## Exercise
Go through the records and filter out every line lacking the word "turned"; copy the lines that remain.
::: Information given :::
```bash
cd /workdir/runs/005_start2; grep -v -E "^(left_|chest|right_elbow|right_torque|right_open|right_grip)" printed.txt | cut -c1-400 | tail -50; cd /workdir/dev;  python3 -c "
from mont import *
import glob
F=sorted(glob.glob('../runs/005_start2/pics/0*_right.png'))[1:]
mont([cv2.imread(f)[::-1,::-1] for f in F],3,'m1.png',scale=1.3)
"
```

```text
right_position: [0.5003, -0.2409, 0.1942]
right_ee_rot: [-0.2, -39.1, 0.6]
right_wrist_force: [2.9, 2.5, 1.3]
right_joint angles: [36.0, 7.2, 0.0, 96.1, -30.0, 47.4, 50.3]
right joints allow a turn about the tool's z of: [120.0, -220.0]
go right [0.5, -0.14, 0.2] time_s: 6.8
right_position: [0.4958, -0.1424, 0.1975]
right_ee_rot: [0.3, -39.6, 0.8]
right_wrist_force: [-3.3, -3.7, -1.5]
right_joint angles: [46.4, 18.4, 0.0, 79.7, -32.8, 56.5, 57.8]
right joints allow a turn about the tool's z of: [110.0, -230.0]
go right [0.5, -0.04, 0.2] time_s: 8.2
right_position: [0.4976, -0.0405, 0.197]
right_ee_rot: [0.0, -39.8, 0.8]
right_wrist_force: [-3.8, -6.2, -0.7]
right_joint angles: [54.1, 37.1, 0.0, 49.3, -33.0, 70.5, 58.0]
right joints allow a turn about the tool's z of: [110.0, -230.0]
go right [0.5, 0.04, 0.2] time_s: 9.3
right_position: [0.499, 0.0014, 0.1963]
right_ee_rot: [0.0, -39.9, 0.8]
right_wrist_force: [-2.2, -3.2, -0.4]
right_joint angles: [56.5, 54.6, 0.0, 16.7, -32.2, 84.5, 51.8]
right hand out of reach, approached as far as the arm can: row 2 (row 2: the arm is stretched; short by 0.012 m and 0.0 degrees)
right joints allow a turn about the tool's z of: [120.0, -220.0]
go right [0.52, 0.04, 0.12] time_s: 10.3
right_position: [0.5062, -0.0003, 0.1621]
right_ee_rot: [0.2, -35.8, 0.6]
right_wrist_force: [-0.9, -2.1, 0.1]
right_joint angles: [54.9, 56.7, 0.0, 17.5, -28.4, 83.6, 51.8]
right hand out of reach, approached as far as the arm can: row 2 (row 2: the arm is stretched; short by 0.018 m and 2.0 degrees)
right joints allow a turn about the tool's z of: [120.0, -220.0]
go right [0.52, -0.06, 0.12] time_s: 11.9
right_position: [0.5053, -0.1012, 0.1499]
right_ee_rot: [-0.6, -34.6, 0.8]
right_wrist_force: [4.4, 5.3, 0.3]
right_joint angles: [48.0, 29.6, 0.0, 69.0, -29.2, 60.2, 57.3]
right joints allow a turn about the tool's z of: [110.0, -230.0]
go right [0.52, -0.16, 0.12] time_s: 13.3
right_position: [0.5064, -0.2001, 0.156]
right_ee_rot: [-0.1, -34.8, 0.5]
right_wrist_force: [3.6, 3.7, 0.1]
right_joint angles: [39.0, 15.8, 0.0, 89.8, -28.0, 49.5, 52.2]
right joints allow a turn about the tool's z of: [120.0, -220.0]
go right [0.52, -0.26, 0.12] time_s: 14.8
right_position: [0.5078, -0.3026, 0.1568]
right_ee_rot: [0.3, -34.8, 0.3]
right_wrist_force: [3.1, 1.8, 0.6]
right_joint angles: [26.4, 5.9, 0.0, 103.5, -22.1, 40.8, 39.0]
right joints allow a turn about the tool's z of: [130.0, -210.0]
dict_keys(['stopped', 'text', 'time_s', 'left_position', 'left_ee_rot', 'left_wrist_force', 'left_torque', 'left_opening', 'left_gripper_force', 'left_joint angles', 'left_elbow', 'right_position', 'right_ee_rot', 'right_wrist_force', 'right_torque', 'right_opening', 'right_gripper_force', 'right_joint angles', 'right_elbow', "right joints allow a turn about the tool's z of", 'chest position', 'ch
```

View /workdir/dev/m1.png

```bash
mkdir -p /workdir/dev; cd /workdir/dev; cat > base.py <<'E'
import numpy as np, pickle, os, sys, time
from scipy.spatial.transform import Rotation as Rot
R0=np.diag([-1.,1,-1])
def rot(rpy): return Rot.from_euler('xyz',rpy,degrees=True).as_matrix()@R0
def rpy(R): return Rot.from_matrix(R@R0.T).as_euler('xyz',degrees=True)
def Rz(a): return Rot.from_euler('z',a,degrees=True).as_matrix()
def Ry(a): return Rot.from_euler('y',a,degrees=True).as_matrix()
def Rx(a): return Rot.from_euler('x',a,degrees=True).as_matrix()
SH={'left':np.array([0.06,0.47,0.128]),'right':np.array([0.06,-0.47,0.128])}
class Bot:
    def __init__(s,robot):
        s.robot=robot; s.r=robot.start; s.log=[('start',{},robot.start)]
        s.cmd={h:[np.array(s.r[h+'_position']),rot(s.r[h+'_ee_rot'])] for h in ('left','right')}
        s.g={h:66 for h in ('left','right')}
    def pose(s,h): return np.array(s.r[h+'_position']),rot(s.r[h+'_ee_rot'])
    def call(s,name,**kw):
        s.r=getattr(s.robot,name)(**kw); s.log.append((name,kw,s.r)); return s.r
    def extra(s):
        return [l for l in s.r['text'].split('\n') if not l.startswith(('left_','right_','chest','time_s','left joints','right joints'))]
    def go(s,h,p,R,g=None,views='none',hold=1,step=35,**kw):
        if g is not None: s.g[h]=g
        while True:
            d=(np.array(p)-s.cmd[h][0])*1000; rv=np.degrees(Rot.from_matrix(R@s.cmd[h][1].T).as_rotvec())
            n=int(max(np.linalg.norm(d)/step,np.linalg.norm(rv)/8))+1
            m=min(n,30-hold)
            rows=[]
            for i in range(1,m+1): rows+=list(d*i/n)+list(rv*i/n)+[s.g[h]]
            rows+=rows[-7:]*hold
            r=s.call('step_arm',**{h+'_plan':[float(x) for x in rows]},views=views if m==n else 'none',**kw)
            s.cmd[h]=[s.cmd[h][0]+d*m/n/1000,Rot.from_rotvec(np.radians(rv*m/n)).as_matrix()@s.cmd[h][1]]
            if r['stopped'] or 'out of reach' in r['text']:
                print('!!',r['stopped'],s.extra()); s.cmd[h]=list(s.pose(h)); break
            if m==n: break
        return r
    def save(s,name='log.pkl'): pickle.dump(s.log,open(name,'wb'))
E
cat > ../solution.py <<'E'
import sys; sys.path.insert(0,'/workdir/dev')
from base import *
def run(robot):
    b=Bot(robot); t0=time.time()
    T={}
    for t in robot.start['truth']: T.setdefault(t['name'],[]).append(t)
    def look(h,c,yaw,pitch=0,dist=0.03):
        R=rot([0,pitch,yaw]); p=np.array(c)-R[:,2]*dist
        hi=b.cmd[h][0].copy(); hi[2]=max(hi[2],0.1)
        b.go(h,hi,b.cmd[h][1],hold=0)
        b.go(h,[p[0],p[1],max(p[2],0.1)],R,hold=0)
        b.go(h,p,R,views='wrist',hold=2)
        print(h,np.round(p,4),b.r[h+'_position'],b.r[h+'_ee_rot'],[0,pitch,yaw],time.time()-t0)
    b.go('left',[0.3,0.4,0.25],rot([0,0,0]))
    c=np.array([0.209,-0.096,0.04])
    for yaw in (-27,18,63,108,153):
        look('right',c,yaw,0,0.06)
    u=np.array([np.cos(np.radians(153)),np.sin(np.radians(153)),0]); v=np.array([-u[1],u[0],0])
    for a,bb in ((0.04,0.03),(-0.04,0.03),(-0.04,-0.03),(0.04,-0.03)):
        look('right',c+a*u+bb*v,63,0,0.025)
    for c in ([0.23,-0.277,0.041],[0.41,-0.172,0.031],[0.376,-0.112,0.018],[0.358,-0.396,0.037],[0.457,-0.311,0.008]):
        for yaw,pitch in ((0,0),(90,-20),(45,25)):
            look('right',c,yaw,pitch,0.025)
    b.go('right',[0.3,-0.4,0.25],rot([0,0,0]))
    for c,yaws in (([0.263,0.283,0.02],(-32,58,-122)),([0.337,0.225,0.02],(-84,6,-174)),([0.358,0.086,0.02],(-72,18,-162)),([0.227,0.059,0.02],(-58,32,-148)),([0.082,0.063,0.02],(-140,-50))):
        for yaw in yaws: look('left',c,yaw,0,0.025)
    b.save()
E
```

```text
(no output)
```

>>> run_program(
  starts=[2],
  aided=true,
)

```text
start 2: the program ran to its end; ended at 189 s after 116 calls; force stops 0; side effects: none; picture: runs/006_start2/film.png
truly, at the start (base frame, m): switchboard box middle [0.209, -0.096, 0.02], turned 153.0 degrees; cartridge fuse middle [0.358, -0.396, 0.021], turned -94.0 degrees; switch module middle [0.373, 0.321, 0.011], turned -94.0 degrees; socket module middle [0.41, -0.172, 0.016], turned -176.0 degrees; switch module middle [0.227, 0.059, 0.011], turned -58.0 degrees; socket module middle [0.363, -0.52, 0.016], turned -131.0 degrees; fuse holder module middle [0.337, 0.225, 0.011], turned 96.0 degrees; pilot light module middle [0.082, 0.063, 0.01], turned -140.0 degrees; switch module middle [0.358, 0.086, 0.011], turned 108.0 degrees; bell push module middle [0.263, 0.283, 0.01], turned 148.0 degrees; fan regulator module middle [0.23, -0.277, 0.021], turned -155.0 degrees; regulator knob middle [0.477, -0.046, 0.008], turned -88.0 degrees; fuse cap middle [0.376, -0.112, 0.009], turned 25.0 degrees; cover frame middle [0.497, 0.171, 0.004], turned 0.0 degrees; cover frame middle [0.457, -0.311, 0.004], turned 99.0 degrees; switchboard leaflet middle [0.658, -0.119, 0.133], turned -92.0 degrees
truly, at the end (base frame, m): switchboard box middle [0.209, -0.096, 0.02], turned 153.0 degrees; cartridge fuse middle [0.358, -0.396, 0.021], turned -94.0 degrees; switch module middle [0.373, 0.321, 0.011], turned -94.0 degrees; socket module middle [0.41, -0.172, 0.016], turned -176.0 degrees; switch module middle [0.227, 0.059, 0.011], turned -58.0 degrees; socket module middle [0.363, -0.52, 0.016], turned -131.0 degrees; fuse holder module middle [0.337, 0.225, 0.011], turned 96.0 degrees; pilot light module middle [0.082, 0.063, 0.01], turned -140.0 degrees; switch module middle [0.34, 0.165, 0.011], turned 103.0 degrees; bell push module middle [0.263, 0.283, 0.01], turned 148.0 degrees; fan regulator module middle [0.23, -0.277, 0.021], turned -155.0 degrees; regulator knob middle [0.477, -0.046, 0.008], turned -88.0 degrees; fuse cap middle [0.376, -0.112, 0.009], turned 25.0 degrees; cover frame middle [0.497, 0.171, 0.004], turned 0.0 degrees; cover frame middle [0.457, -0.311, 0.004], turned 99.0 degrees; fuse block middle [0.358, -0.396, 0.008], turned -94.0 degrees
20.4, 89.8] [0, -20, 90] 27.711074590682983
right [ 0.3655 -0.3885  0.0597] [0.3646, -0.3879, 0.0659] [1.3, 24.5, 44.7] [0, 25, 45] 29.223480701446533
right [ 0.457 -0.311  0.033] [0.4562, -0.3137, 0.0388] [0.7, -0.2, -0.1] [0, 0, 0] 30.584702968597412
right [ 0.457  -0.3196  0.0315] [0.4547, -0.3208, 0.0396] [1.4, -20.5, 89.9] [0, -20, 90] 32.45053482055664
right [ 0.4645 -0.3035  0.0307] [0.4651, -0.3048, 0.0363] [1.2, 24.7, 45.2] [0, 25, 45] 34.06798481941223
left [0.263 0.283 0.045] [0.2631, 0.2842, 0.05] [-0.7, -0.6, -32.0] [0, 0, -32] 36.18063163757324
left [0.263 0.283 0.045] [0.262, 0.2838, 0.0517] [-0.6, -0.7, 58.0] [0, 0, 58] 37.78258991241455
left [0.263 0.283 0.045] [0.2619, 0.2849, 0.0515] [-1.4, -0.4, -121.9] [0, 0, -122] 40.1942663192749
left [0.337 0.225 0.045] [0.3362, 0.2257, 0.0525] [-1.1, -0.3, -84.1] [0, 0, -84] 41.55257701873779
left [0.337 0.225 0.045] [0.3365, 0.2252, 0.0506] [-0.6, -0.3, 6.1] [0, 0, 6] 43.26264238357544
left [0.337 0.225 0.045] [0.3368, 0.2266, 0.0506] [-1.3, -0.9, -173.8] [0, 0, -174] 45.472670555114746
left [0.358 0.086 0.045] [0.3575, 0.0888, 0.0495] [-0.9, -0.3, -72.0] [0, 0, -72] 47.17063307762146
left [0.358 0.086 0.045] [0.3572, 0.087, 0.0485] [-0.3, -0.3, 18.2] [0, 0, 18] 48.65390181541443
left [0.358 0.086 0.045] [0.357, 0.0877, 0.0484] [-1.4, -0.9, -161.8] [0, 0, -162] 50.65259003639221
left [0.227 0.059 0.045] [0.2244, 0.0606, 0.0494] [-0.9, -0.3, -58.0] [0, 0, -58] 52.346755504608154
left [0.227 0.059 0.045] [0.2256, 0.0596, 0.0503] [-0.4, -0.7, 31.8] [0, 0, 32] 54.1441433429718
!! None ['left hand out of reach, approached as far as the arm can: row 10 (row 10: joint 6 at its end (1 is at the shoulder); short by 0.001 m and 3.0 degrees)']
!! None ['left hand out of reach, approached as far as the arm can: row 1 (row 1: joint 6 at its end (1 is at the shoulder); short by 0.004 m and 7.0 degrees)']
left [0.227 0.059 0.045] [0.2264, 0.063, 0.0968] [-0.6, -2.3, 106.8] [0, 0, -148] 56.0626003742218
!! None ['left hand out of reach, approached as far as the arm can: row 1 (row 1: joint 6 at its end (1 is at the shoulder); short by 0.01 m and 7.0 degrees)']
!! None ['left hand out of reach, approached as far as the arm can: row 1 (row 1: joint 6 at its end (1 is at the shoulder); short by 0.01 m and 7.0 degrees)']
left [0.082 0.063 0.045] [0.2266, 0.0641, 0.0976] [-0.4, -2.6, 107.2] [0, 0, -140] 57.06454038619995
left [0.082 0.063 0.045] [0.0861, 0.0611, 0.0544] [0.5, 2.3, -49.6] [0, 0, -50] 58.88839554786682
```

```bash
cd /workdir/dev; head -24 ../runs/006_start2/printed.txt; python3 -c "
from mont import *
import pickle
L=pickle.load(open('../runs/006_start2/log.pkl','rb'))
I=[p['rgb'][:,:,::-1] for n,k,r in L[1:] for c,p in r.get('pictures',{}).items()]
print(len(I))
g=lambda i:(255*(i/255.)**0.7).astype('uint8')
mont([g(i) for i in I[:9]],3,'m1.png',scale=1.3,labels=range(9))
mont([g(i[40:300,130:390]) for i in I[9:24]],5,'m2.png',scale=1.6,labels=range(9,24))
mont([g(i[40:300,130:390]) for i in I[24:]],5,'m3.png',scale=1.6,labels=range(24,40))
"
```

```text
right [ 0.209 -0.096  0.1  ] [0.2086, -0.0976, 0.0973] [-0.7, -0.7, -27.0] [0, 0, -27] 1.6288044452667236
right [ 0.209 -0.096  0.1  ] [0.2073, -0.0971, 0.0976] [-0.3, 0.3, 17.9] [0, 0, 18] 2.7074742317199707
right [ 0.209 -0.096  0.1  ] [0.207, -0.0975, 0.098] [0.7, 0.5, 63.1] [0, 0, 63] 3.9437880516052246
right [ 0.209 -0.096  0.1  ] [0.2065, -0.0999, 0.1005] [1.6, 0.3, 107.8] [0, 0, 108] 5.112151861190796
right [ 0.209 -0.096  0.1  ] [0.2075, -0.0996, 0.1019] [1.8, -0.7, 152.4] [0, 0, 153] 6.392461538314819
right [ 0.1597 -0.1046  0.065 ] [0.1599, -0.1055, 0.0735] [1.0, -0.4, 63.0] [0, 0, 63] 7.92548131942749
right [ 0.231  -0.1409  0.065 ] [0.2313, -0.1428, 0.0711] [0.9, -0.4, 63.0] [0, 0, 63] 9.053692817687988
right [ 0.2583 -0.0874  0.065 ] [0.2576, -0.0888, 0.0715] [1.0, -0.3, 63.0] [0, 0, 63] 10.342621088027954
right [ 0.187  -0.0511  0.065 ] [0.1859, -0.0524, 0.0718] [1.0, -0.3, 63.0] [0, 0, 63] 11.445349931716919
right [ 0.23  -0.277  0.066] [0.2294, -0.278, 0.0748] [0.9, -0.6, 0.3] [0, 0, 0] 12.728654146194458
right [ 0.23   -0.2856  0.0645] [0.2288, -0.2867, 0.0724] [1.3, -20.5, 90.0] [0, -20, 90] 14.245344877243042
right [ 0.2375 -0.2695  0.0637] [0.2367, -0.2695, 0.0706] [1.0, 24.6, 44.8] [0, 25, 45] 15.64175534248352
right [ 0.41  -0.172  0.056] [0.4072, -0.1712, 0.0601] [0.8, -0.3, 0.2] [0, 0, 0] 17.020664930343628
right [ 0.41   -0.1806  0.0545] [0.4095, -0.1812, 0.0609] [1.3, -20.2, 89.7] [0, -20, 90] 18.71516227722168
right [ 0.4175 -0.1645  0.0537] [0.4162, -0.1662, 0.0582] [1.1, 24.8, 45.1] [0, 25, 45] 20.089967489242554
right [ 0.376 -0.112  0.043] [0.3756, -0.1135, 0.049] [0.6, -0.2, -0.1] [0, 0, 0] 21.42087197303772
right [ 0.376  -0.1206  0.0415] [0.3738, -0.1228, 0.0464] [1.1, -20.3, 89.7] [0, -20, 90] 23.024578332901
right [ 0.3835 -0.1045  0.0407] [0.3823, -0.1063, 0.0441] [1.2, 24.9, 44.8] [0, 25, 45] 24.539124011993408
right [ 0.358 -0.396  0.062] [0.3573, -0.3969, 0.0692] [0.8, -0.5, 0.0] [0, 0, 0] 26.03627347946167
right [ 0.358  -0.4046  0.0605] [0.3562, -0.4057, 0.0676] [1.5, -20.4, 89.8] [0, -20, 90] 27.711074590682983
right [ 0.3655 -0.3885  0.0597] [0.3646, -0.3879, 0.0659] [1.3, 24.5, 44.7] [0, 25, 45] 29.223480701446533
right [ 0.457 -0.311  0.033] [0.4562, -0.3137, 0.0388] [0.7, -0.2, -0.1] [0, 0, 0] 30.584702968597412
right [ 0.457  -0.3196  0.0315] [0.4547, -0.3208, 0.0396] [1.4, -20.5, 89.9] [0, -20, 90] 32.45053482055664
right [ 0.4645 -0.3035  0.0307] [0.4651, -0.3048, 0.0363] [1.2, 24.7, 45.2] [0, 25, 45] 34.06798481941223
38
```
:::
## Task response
truly, at the start (base frame, m): switchboard box middle [0.209, -0.096, 0.02], turned 153.0 degrees; cartridge fuse middle [0.358, -0.396, 0.021], turned -94.0 degrees; switch module middle [0.373, 0.321, 0.011], turned -94.0 degrees; socket module middle [0.41, -0.172, 0.016], turned -176.0 degrees; switch module middle [0.227, 0.059, 0.011], turned -58.0 degrees; socket module middle [0.363, -0.52, 0.016], turned -131.0 degrees; fuse holder module middle [0.337, 0.225, 0.011], turned 96.0 degrees; pilot light module middle [0.082, 0.063, 0.01], turned -140.0 degrees; switch module middle [0.358, 0.086, 0.011], turned 108.0 degrees; bell push module middle [0.263, 0.283, 0.01], turned 148.0 degrees; fan regulator module middle [0.23, -0.277, 0.021], turned -155.0 degrees; regulator knob middle [0.477, -0.046, 0.008], turned -88.0 degrees; fuse cap middle [0.376, -0.112, 0.009], turned 25.0 degrees; cover frame middle [0.497, 0.171, 0.004], turned 0.0 degrees; cover frame middle [0.457, -0.311, 0.004], turned 99.0 degrees; switchboard leaflet middle [0.658, -0.119, 0.133], turned -92.0 degrees
truly, at the end (base frame, m): switchboard box middle [0.209, -0.096, 0.02], turned 153.0 degrees; cartridge fuse middle [0.358, -0.396, 0.021], turned -94.0 degrees; switch module middle [0.373, 0.321, 0.011], turned -94.0 degrees; socket module middle [0.41, -0.172, 0.016], turned -176.0 degrees; switch module middle [0.227, 0.059, 0.011], turned -58.0 degrees; socket module middle [0.363, -0.52, 0.016], turned -131.0 degrees; fuse holder module middle [0.337, 0.225, 0.011], turned 96.0 degrees; pilot light module middle [0.082, 0.063, 0.01], turned -140.0 degrees; switch module middle [0.34, 0.165, 0.011], turned 103.0 degrees; bell push module middle [0.263, 0.283, 0.01], turned 148.0 degrees; fan regulator module middle [0.23, -0.277, 0.021], turned -155.0 degrees; regulator knob middle [0.477, -0.046, 0.008], turned -88.0 degrees; fuse cap middle [0.376, -0.112, 0.009], turned 25.0 degrees; cover frame middle [0.497, 0.171, 0.004], turned 0.0 degrees; cover frame middle [0.457, -0.311, 0.004], turned 99.0 degrees; fuse block middle [0.358, -0.396, 0.008], turned -94.0 degrees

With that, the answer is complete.